Jual Sapi, Rumah, Hingga Tanah Demi Bisa Bayar UKT
Rep: Febrianto Adi Saputro/ Red: Yusuf Assidiq
Tangkapan layar penulis utas kasus Nur Riska, mahasiswa UNY yang memperjuangkan penurunan UKT hingga wafat, Ganta Semendawai (kanan) dalam sebuah diskusi bertajuk | Foto: Tangkapan layar
REPUBLIKA.CO.ID, SLEMAN -- Mahasiswa Universitas Negeri Yogyakarta (UNY) penulis utas kisah Nur Riska, mahasiswi UNY yang berjuang menurunkan Uang Kuliah Tunggal (UKT) hingga akhir hayatnya, Ganta Semendawai, mengungkapkan ada banyak mahasiswa UNY yang kesulitan membayar UKT. Beberapa di antaranya bahkan ada yang sampai harus menjual hartanya agar tetap bisa berkuliah.
"Yang perlu di highlight korbannya bukan hanya satu, bertahun-tahun gitu, silakan liat di kolom komentar di thread saya, ada yang marah, ada yang sampai jual sapi, ada yang sampai jual rumah, ada yang datang ke rektorat ngajuin penurunan di caci maki, ada yang jual tanah, apa Anda nggak merasa sakit?" kata Ganta dalam diskusi bertajuk 'Ada Apa dengan UNY?' yang disiarkan secara daring, Senin (16/1/2023) malam.
Ganta memahami isu komersialisasi pendidikan bukanlah isu yang populer. Selain sudah berjanji dengan almarhumah Nur Riska bahwa dirinya akan menuliskan persoalan UKT tersebut, Ganta mengatakan utas yang ia buat merupakan luapan kemarahan yang selama ini terpendam.
"Lebih dari enam tahun saya kuliah disini dan saya gak pernah didengarkan, nggak ada yang peduli dengan isu ini, tapi itu terpendam, kemarahan itu terpendam dan terasa," ujarnya.
Ganta menuturkan apa yang ia lakukan berangkat dari rasa sakit yang akut dan pelik melihat kawan-kawannya yang mengalami masalah yang sama.

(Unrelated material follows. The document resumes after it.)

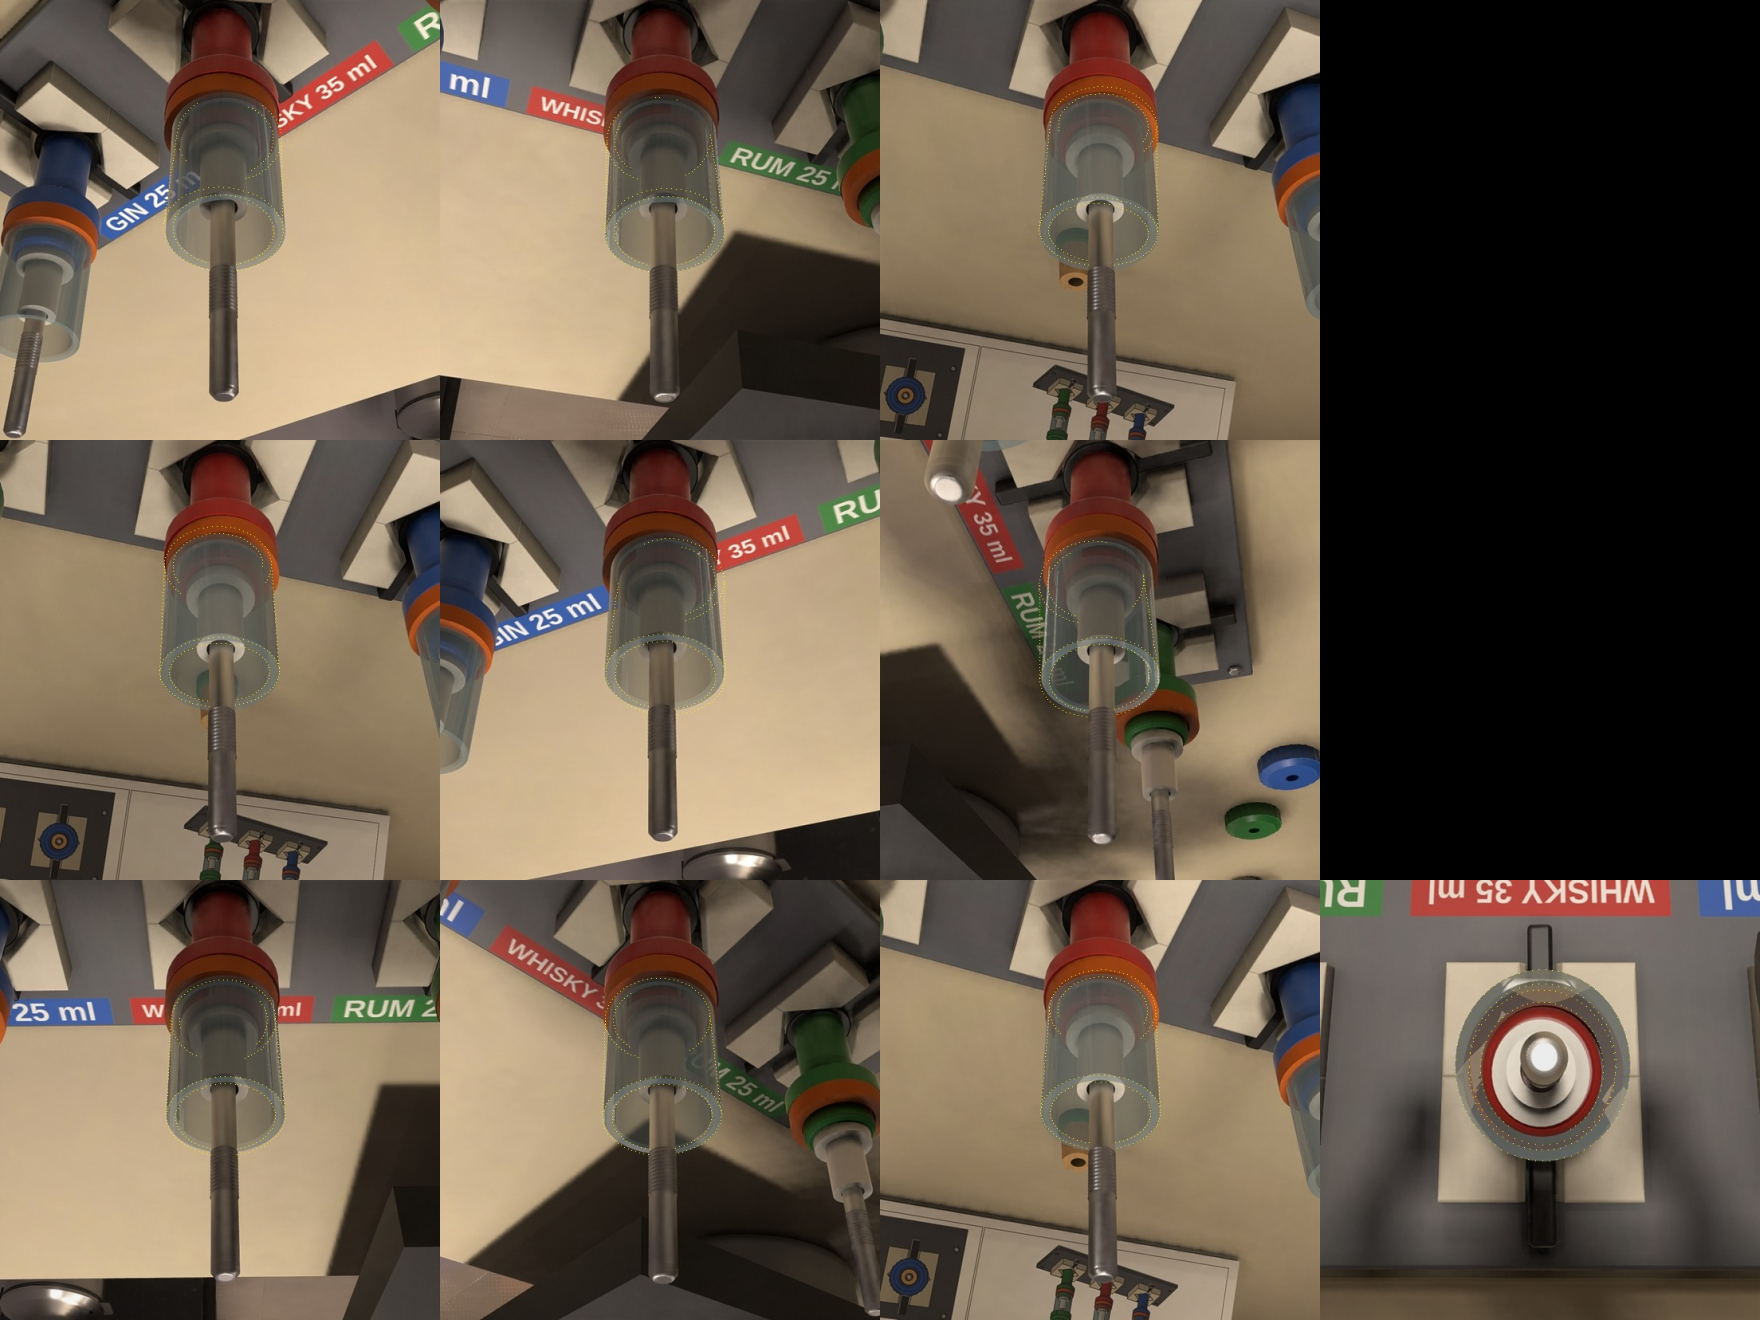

Ia bersyukur usai utas yang ia tulis viral, ada pihak yang mengontak dirinya dan memberikan beasiswa kepada mahasiswa UNY yang kesulitan membayar UKT. "Artinya ini membangun solidaritas nasional," ujarnya.
Dirinya mengaku juga sudah menghubungi kawannya yang kesulitan membayar UKT kepada pihak yang mau memberikan beasiswa. "Dia langsung nangis saya juga nangis. Karena terlalu banyak rasa sakit di UNY, atau terlalu banyak yang disebabkan komersialisasi pendidikan gitu, karena ada mimpi yang direbut, ada cita-cita yang dicuri cuma karena kita nggak bisa akses hak dan kewajiban kita yang udah diamanatkan konstitusi," ungkapnya.
Pada diskusi tersebut juga dihadirkan secara virtual mahasiswa UNY yang juga korban UKT. Salah satu korban yang tak diungkapkan identitasnya menceritakan bahwa dirinya harus membayar UKT sebesar Rp 4,2 juta per semester. Sementara sang ayah hanya berjualan angkringan, dan ibunya merupakan buruh pabrik.
"Ketika saya di semester dua atau tiga, ketika tertabrak pandemi juga, ibu dan bapak saya menjual sapi sebagai tabungan kehidupan tadi untuk membiayai saya berkuliah," ungkap mahasiswa tersebut.
Dikatakan sapi itu tadinya dipersiapkan untuk biaya pendidikan adiknya, namun sang ayah dengan terpaksa harus menjual sapi tersebut untuk memenuhi kebutuhan perkuliahan dirinya. Selain menjual sapi, orang tuanya juga meminjam uang dari bank untuk memenuhi biaya perkuliahan dirinya.
Ia berharap agar kebijakan UKT di UNY berubah. "Kita mencoba mendorong agar kebijakan di UNY itu berubah agar jadi satu kampus yang lebih ramah buat teman-teman yang mau berkuliah di situ," ungkap dia.